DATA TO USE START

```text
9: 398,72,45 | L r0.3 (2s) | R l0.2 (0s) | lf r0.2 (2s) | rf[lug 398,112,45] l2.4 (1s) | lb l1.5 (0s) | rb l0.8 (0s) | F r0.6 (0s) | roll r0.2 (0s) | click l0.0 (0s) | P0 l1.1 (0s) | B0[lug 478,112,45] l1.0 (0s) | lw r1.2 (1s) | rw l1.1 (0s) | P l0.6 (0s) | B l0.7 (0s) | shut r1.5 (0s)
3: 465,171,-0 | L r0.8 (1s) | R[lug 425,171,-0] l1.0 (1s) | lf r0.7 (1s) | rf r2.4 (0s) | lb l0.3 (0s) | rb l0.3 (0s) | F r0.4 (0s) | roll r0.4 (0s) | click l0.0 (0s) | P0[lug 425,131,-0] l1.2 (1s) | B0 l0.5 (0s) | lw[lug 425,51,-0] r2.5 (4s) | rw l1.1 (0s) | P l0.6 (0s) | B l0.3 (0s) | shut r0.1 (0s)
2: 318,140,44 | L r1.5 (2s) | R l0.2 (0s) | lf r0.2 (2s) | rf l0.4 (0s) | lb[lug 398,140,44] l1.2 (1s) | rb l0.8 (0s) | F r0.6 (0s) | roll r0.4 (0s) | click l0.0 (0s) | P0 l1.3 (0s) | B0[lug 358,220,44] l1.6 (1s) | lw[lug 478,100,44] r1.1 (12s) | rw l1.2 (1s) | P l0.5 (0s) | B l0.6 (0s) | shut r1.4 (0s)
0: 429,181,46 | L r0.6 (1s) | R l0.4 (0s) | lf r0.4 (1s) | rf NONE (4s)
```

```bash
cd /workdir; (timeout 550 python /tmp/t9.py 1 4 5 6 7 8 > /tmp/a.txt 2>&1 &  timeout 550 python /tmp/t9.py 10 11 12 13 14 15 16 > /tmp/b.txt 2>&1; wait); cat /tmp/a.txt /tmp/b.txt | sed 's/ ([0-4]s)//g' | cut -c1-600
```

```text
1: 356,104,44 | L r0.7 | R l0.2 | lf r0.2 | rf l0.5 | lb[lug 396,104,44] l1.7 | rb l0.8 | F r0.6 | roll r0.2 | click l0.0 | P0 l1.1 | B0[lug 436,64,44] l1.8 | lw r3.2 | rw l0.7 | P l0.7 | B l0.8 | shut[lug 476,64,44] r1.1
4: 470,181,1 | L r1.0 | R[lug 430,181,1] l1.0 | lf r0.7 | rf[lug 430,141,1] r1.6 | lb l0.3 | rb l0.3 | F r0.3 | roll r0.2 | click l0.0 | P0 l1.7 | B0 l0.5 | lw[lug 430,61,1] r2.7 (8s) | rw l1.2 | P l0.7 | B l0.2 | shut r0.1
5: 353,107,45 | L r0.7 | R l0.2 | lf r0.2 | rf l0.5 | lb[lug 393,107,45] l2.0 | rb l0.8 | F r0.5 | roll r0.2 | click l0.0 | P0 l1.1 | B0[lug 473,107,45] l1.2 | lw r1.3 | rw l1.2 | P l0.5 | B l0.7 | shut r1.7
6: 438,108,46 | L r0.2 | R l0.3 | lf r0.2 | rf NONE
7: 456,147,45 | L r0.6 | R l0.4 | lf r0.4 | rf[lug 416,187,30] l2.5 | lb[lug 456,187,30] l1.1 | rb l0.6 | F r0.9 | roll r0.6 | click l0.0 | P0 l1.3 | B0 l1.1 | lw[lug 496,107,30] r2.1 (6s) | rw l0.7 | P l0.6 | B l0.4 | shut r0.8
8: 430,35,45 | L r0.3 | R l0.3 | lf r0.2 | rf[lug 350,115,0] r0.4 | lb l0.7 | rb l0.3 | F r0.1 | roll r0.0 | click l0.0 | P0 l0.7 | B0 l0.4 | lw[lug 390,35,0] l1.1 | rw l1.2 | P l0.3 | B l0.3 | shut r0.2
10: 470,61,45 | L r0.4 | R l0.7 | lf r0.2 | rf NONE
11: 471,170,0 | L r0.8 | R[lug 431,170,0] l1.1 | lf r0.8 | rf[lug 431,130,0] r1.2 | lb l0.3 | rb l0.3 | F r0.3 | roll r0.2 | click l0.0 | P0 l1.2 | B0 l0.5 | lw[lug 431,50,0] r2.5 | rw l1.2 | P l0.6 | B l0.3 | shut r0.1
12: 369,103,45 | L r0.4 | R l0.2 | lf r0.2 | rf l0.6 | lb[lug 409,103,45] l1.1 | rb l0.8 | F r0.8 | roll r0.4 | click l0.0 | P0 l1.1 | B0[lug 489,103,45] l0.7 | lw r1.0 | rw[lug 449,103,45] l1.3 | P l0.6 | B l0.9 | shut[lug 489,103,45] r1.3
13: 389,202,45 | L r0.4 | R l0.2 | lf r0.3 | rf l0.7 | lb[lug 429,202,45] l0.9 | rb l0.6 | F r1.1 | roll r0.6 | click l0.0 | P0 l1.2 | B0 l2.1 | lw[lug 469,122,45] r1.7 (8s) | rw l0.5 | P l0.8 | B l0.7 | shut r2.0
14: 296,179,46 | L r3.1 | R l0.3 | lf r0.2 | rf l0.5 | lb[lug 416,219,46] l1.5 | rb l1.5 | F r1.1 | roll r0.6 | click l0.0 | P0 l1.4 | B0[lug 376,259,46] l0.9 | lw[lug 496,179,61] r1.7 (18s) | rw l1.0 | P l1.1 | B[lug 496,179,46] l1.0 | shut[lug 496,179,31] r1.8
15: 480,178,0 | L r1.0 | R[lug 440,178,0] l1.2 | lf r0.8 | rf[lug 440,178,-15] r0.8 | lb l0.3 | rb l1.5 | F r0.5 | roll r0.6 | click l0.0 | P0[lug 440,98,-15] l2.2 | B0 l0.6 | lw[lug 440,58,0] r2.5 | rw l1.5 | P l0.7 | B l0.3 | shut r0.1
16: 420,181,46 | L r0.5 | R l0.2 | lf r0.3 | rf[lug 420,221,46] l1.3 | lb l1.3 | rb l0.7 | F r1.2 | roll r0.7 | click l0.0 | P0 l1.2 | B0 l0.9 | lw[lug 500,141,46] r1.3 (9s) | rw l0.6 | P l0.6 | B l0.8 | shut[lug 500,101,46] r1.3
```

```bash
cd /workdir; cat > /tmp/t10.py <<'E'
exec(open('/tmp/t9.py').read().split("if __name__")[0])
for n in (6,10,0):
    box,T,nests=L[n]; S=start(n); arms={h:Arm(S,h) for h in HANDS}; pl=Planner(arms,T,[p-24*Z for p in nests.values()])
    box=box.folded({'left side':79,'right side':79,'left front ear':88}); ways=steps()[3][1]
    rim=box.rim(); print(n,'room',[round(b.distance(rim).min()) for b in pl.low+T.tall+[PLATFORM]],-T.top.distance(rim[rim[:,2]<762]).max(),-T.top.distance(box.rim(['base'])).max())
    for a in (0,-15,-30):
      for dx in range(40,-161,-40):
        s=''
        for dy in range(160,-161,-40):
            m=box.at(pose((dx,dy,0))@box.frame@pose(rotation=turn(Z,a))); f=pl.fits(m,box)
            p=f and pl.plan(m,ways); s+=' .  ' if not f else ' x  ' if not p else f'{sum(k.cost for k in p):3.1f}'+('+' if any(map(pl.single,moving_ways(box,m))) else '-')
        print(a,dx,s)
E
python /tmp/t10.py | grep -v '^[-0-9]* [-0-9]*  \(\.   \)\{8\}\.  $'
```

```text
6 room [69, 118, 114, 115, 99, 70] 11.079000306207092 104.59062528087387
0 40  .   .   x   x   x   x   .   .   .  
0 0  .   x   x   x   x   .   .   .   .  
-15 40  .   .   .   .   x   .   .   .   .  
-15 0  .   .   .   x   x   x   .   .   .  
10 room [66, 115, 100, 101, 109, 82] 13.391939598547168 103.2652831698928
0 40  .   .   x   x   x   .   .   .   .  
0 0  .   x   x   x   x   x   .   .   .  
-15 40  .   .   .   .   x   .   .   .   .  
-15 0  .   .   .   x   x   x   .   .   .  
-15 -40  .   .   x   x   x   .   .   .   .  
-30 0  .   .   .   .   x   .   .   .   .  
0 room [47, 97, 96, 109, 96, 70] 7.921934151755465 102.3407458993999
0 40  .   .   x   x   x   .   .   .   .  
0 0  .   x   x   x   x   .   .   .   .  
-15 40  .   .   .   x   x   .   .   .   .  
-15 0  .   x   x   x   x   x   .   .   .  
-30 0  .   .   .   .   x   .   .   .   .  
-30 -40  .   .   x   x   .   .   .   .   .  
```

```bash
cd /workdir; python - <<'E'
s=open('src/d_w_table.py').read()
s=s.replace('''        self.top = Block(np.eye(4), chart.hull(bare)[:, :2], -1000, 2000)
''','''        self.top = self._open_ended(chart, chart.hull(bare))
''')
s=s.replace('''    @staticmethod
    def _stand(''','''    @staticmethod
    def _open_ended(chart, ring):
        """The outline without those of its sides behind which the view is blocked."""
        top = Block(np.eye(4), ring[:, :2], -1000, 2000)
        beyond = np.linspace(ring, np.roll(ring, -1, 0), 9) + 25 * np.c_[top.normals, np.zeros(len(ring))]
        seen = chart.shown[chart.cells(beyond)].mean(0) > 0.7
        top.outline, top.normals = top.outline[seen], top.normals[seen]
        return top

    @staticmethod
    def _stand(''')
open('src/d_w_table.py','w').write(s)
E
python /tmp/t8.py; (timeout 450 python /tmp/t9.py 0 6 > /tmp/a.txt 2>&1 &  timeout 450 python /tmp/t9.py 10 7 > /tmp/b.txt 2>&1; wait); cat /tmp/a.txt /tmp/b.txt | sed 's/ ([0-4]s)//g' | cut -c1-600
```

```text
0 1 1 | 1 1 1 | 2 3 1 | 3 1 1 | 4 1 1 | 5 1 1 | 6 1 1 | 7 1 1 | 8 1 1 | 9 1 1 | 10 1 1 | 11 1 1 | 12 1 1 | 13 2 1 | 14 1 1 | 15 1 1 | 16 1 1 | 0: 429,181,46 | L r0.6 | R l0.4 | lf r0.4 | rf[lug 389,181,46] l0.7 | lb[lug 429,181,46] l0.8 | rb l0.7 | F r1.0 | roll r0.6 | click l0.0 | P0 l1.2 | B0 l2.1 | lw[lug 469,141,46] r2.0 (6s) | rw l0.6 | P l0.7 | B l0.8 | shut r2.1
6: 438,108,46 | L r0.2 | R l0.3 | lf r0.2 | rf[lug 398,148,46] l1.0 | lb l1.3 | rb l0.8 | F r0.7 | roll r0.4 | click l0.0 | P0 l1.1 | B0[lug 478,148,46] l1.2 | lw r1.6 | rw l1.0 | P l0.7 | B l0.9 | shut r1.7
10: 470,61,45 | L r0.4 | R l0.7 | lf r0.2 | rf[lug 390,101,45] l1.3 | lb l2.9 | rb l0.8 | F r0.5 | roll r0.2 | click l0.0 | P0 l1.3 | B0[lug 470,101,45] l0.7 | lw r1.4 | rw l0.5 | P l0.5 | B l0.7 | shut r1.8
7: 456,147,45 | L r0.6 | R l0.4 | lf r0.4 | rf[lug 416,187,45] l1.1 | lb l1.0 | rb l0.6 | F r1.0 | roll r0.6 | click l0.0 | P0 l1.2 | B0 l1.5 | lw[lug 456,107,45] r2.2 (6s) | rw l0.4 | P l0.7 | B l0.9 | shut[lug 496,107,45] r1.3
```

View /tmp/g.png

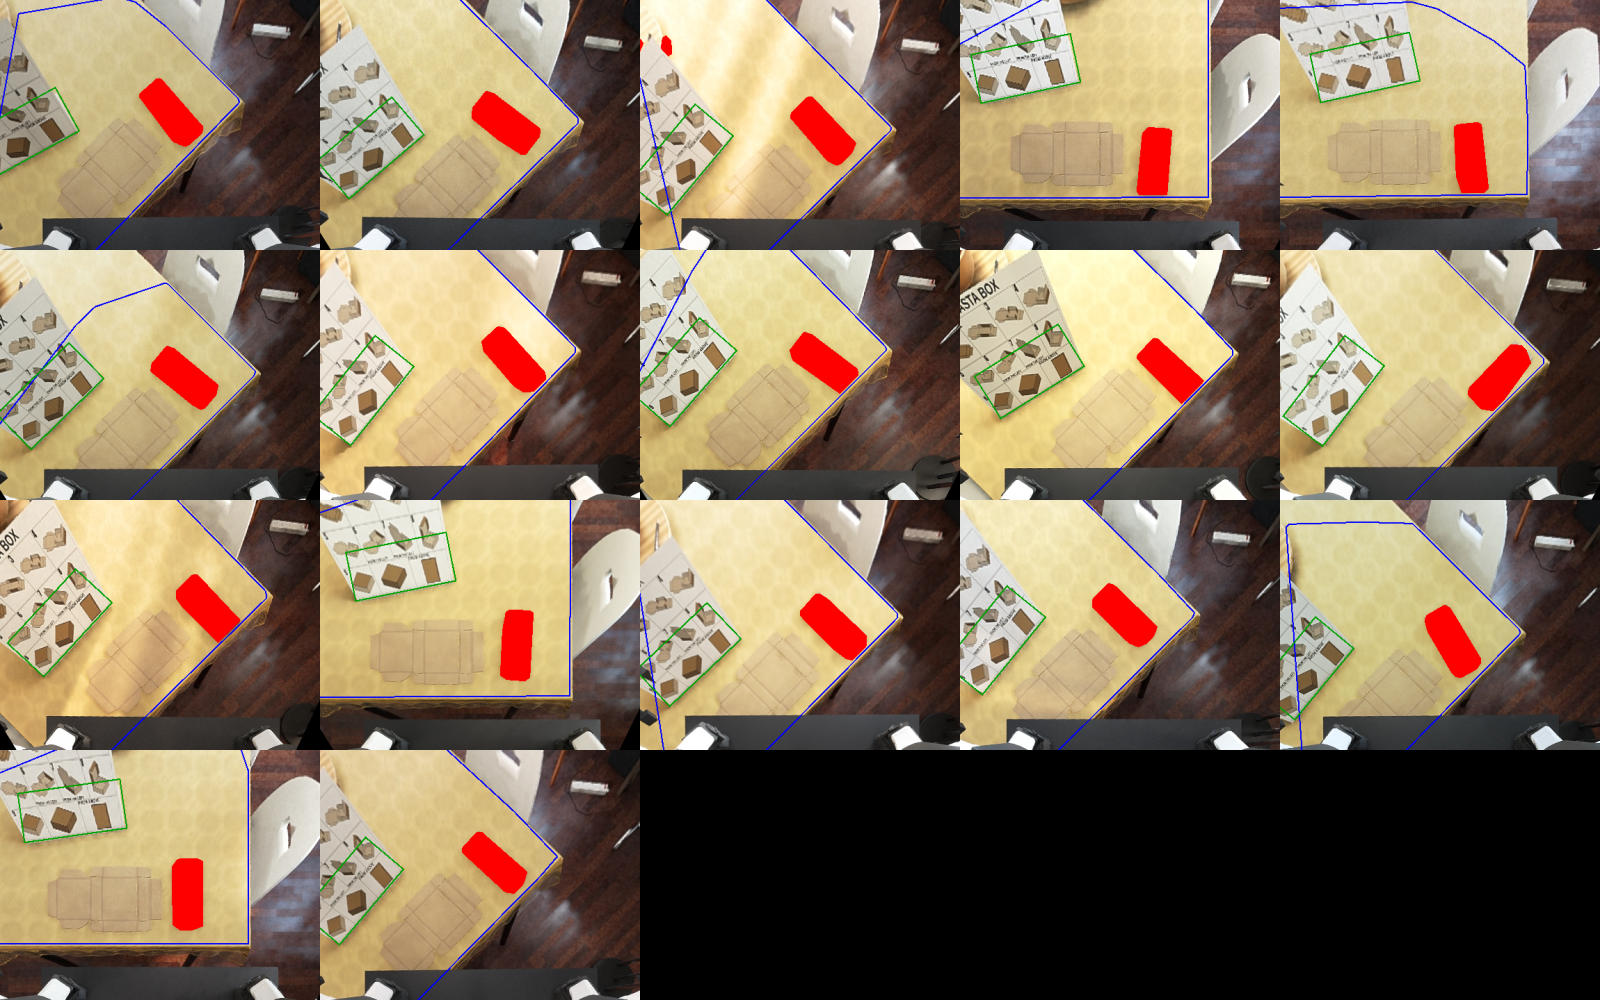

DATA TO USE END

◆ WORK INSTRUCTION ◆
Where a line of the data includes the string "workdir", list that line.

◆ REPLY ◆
cd /workdir; (timeout 550 python /tmp/t9.py 1 4 5 6 7 8 > /tmp/a.txt 2>&1 &  timeout 550 python /tmp/t9.py 10 11 12 13 14 15 16 > /tmp/b.txt 2>&1; wait); cat /tmp/a.txt /tmp/b.txt | sed 's/ ([0-4]s)//g' | cut -c1-600
cd /workdir; cat > /tmp/t10.py <<'E'
cd /workdir; python - <<'E'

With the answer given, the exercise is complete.